Speaker
Description
Recently we have determined the first ionization potential (IP$_1$) of lawrencium (Lr, $Z = 103$), which is the last member of the actinide elements, using an ISOL (Isotope Separator On-Line) equipped with a surface ion-source coupled to a He/CdI$_2$ gas-jet transport system at the JAEA tandem accelerator facility [1]. A good agreement between the measured IP$_1$-value and the theoretical one, predicted by state-of-the-art relativistic calculations, strongly indicates that Lr would have a valence electron in the 7p$_{1/2}$ orbital. This results from strong relativistic effects in Lr, even though the 6d orbital is anticipated from the analogy to lutetium (Lu), the lanthanide homolog of Lr, which has the [Xe]4f$^{14}$5d6s$^2$ configuration.

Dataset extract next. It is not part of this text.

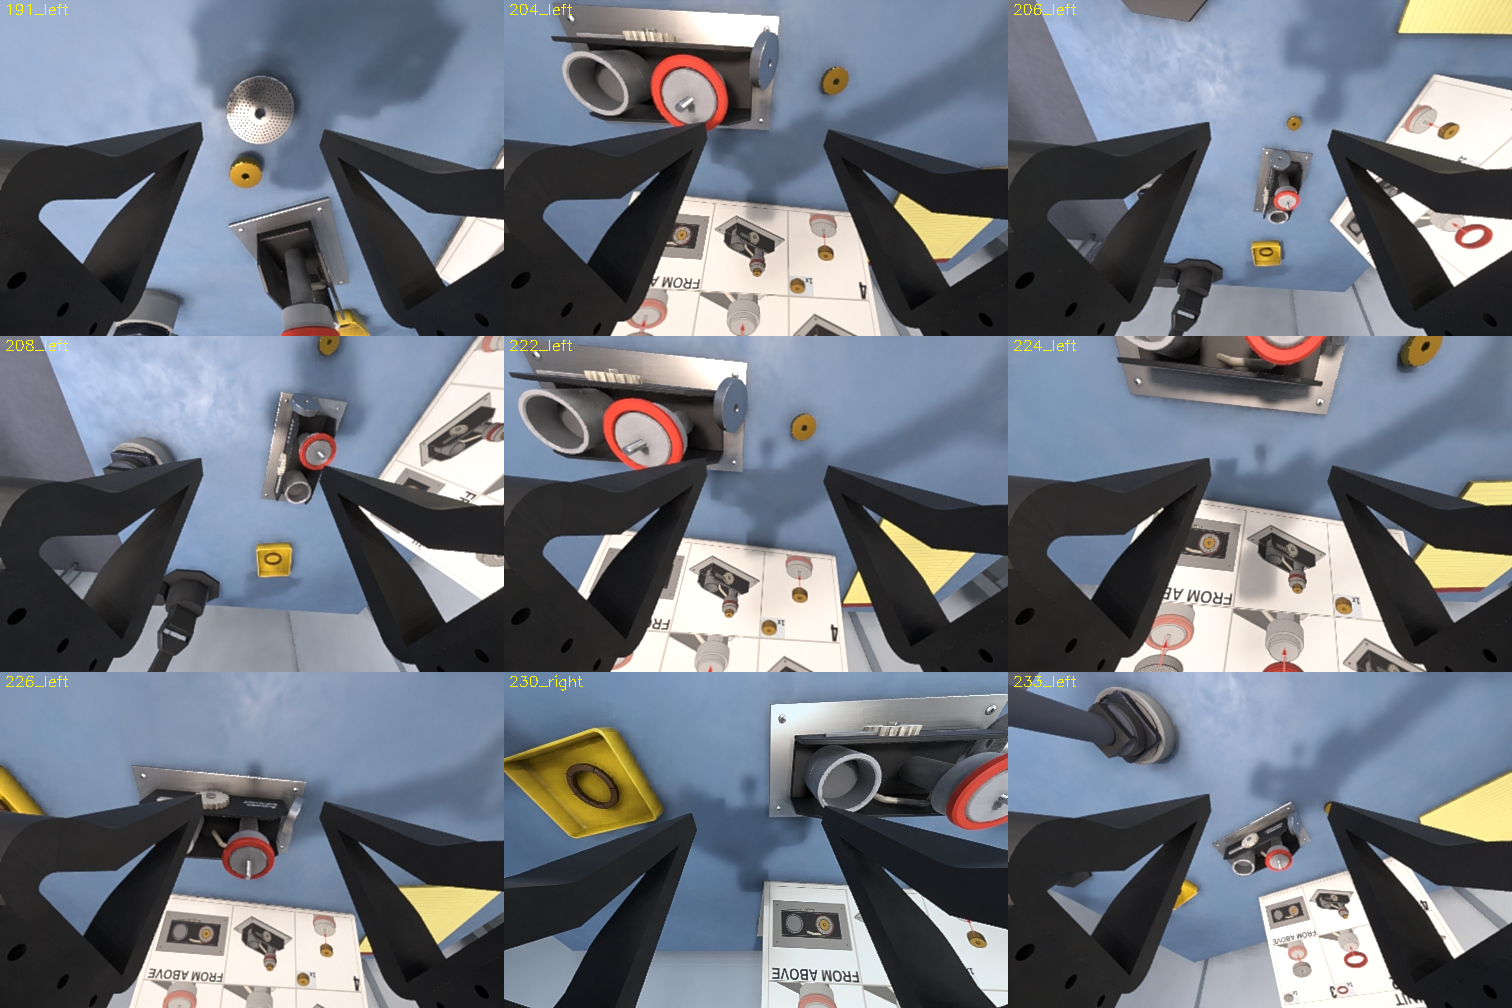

It has been discussed that the Lr atom could possibly be much more volatile than other actinides and lanthanides since the valence electronic orbital of Lr is similar to that of group 13 elements [2]. Surface ionization used in Ref. [1] involves the adsorption-desorption process of atoms on a surface, which characterizes the chemical stability of the atomic state and its reactivity. In this work, the adsorption behavior of elemental Lr on tantalum has been studied by using the surface ion-source as a vacuum chromatographic column.
Tantalum metal was selected as a working surface for surface ionization process, superimposed by adsorption-desorption processes. The short-lived Lr isotope $^{256}$Lr ($T_{1/2} = 27$ s), produced in the reaction of $^{249}$Cf with $^{11}$B [3], was deliverd to the ion-source by the gas-jet transport system and was surface ionized. Ionized Lr was extracted by an extraction electrode and accelerated for mass-separation. The mass separated ions were collected and measured to determine apparent ionization efficiency ($I_{\rm eff}$). In case of a sufficiently high temperature in the ion-source, the adsorption retention and subsequent decay loss of atoms on the surface can be neglected. However, at lower temperature, atoms may be retained on the surface according to its adsorption interaction and decay. In order to deduce how many atoms are lost in the absorbed state inside the ion-source, we compared the measured apparent $I_{\rm eff}$ value with estimated one obtained from the Saha-Langmuir equation [4]. The $I_{\rm eff}$ measurements of Lr and lanthanide isotopes were conducted in the temperature range from 2100 K to 2600 K. From the observed temperature dependence of $I_{\rm eff}$ of Lr and various elements, we found that Lr behaves as a reactive element with low volatility similarly to Lu and contrary to possible expectation based on its ground-state electronic configuration.
In the presentation, details of the experiments and the results will be presented.
References
[1] T. K. Sato et al. Nature 520 (2015) 209-211.
[2] B. Eichler and S. Hübener, Inorg. Chem. Acta 146 (1988) 261-265.
[3] N. Sato et al. Radiochim. Acta 102 (2014) 211–219.
[4] R. Kirchner, Nucl. Instrum. Methods A 292 (1990) 203-208.